No entanto, o PL 4477/2024 preocupa porque cria uma forma de estágio que foge dos propósitos deste instituto, que é o educativo e que tem, por essência, a supervisão escolar e o acompanhamento, na cedente, de profissional da área, que orientará o(a) estagiário(a). Estágio em que a relação não é triangular nem possui caráter orientativo, não é estágio, é emprego disfarçado de forma precarizada de trabalho.

De fato, essa nova modalidade de estágio não prevê salário-mínimo, previdência social etc. A cedente pagará simples "bolsa", que não possui natureza salarial. Não pagará férias, 13º, não recolherá FGTS etc. É mais uma maneira de precarizar a relação de trabalho, contrariando os ideais estabelecidos na Constituição. A rigor, ter-se-á uma relação de emprego em que o patrão poderá contratar trabalhadores mediante pagamento de bolsas inferiores ao salário mínimo.

Tal projeto não contribui para a empregabilidade e, na verdade, é desnecessário, pois já existe legislação sobre aprendizagem, contratações temporárias e relações autônomas de trabalho. Viola a Constituição a norma que permite empresas contratarem trabalhadores sem vínculo de emprego, sem ser autônomos, com pagamento de meras “bolsas”, sem nenhuma finalidade educativa.

Sem nenhuma supervisão, sem fiscalização, sem garantia de salário mínimo, sem sindicatos (sim, os estagiários não possuem sindicatos), sem proteção trabalhista, sujeitos apenas às determinações empresariais ou, mesmo, de gestores públicos, esses estagiários serão presas fáceis dos males da precarização, inclusive dos assédios (moral, sexual, eleitoral).

Caso seja aprovada da forma como proposta, a sistemática será pior do que a terceirização, na qual o trabalhador possui, pelo menos, vínculo de emprego reconhecido com a empresa terceirizada.
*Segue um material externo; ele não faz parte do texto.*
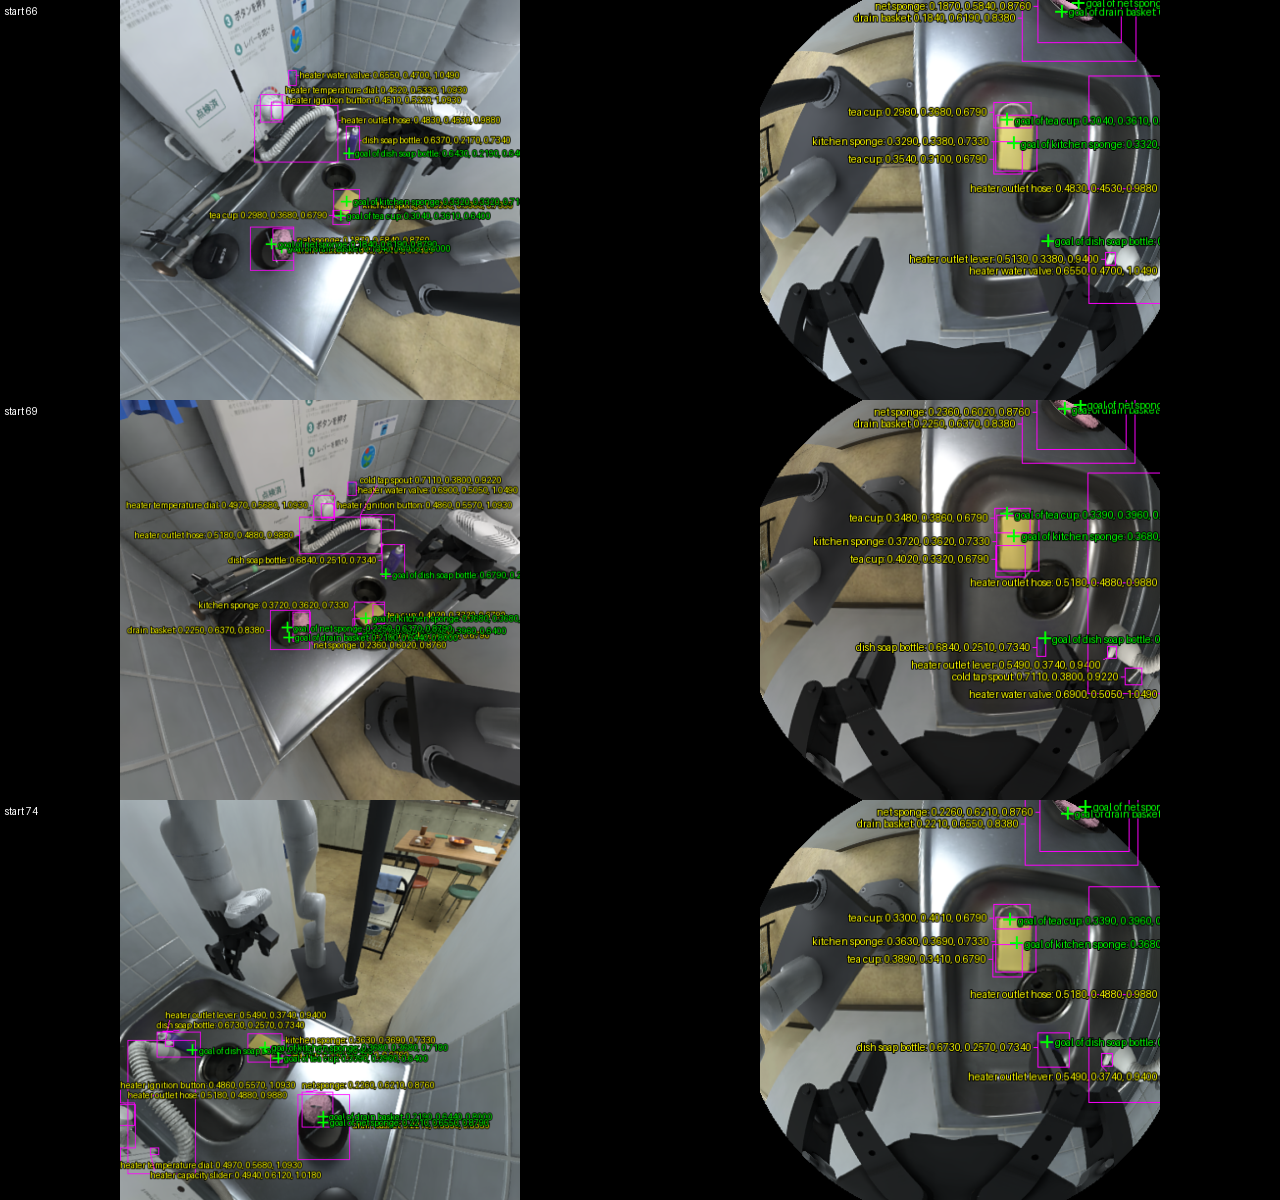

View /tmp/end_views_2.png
O PL 4477/2024 caracteriza como recém-formados aqueles graduados há até dois anos e que não tenham sido absorvidos pelo mercado de trabalho. Portanto, poderão ser contratados como estagiários, diretamente pela empresa (ou Administração Pública, ou profissional liberal), sem vínculo empregatício e sem supervisão de ninguém. Enfim, não é estágio. E, diante desta “opção”, quem precisará contratar outro tipo de trabalhador? Não obstante os bons propósitos elencados no PL 4477/2024, referentes à empregabilidade, ele padece de fragilidades constitucionais e sociais que merecem um repensar e uma ampla discussão para que a possível “solução” não estabeleça novos problemas.

*Gérson Marques de Lima

Subprocurador-geral do Trabalho, professor-doutor na Universidade Federal do Ceará e coordenador do Grupo de Estudos em Direito do Trabalho (Grupe).